Expert publishing blog opinions are solely those of the blogger and not necessarily endorsed by DBW.
Skills development, well-thought-through workflows, decent transactional websites, careful integrations of software using APIs, and thoughtful planning are all valuable strategies. And if you adopt a considered, strategic approach to building a publisher, you increase the likelihood that your company will still be around, relevant and thriving next year, in five years and in 10 years time. But even if you have the most efficient implementation of the right technology—even if you have the best, most elegant, most thought-through strategic plans—it still doesn’t mean that everything’s going to be OK.
There are two looming dangers you have to deal with. First, your strategic, infrastructural brilliance won’t matter one bit if your staff’s, suppliers’ and customers’ actions don’t support your plans, and second, the money spent on infrastructural changes may not be recouped for years, if at all—making your projects seem like failures, and potentially stifling any future plans to innovate and improve.
Let’s take the support you need first. Your own staff, your suppliers (authors, printers, salespeople) and even your customers may be well-intentioned, but they can sometimes hinder rather than help.
For starters, staff can be unproductive for any number of reasons—perhaps they enter the wrong data into your shiny new metadata system, or keep doing things the old way after a process review because it’s easier in the short term. No computer system can rescue you from a broken company.
Suppliers can also let you down. Printers and distributors, experimenting themselves with POD and new ways of managing the supply chain, can trip up, affecting your ability to meet your own goals. And authors can often expect the impossible, or simply be misaligned with your approach.
Finally, customers can just plain old not buy your books. This is, to be honest, more of a point about product-market fit than managing your customers, but it’s true to say that you can’t rely on readers doing what they said (or at least, what you thought they said) they’d do. And you certainly can’t rely on retailers buying your books just because they’re excellent and beautiful—because most books are excellent and beautiful to one degree or another, and bookstore shelves aren’t infinite.
The best approach I’ve come up with to mitigate these effects on your business is to try to manage people’s expectations up front.
Take staffing, for example: if I’m hiring for a role where attention to detail is paramount, I’ll test candidates on these skills before I hire them. And I’ll set up KPIs so that staff are measured on goals designed to support the company’s wider plans. Everyone’s happier when people fit their job naturally and know what’s expected of them.

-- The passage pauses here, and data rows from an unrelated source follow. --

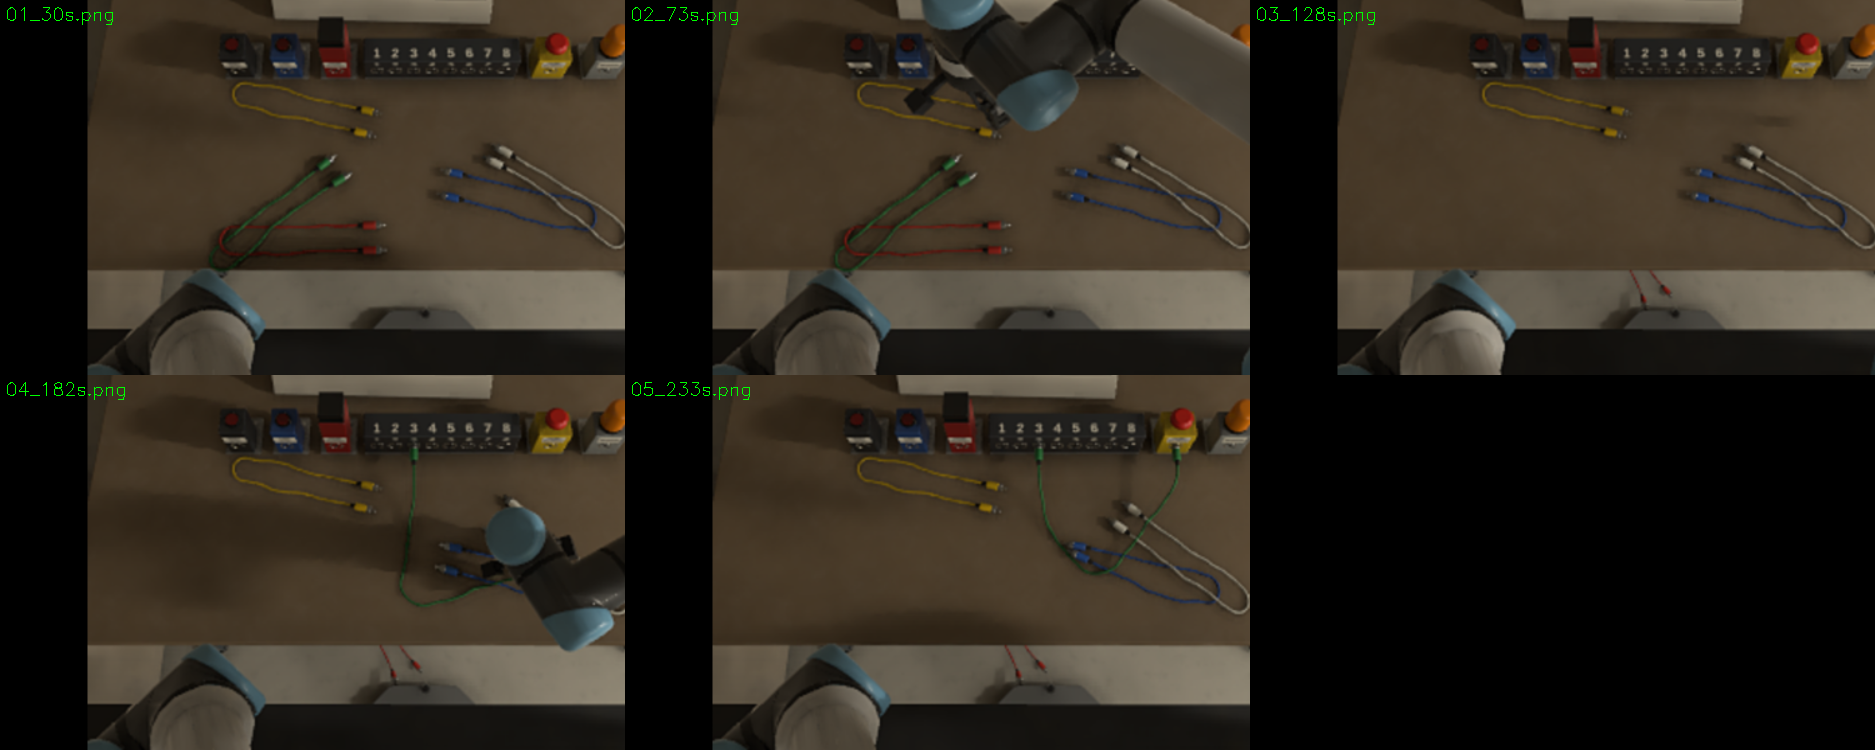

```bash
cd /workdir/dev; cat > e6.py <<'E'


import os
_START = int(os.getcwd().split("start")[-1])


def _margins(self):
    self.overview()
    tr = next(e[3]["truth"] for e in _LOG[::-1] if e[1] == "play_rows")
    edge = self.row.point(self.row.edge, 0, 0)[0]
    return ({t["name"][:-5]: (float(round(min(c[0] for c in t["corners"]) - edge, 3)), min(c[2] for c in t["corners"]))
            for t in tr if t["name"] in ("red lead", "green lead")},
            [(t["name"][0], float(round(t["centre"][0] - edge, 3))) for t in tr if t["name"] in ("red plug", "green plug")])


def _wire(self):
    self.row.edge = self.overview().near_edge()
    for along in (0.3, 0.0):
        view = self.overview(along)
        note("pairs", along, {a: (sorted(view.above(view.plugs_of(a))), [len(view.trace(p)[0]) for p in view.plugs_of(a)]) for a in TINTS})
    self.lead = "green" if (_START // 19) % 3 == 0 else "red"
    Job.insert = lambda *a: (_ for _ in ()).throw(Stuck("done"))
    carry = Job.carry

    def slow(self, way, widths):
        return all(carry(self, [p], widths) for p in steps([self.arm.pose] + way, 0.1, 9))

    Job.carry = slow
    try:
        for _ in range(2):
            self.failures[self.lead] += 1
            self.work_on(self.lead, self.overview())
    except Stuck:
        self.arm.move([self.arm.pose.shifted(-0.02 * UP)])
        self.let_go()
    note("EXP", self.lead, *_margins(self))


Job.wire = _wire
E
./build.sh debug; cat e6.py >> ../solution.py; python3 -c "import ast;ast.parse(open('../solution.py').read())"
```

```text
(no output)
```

What about customers? To help manage customers’ expectations, we have to help them understand our books before they buy them. I’ve been guilty of designing covers that were intended primarily to sell the book to the retailer, rather than communicate the story to the reader. It’s kept me in business to date, admittedly, but it conflicts with a desire to help readers choose their next book. Because of this, subscriptions and crowdfunding are exciting new areas to dabble in. They make us explain a lot more up front about our books before they’re produced, and customers can put their money where their mouth is, giving publishers a lot more evidence about demand in good time.
How to make authors happy, though? Authors come in two flavors: those who need to make money from their writing, and those who have a different job that pays the rent. The requirements of each group are wildly different, and it pays for them to explicitly articulate what their expectations are—financial or otherwise—so you can provide a forecast. Before we sign a contract, I explain how we work and give prospective authors a realistic royalty forecast up front. To that end, if you think the nature of the market means they’re only going to make $100 in the first five years, tell them. It may lose you the deal—they may go elsewhere—but I think it’s preferable to be realistic and under-promise than suffer the ire of authors who think you’ve let them down.
Managing people’s expectations can certainly protect against problems that your infrastructure might come up against, but we’re far from done yet.
What’s this about not making money on your infrastructure investments? If you thought that spending $10,000 on a brand new website would quadruple your online sales, you may be in for disappointment. Same goes if you think that spending time and money on a new royalties, production or metadata system is going to immediately increase your profit. Sure, these things are necessary as baseline requirements for a competent operation, but they’re not going to positively transform your fortunes overnight. So enter into these projects with your eyes open on their likely return. Spend thriftily on them and plan for the fact that infrastructural projects, certainly in the short term, are about eliminating costs rather than increasing revenues. Manage your own expectations.
Decent planning, decent tools and decent workflow can remove the overwhelming drudge of publishing operations. But make sure the people you work with support your plans. Managing expectations—your own, and those of others—is the crucial cherry on the cake of a successful strategic plan.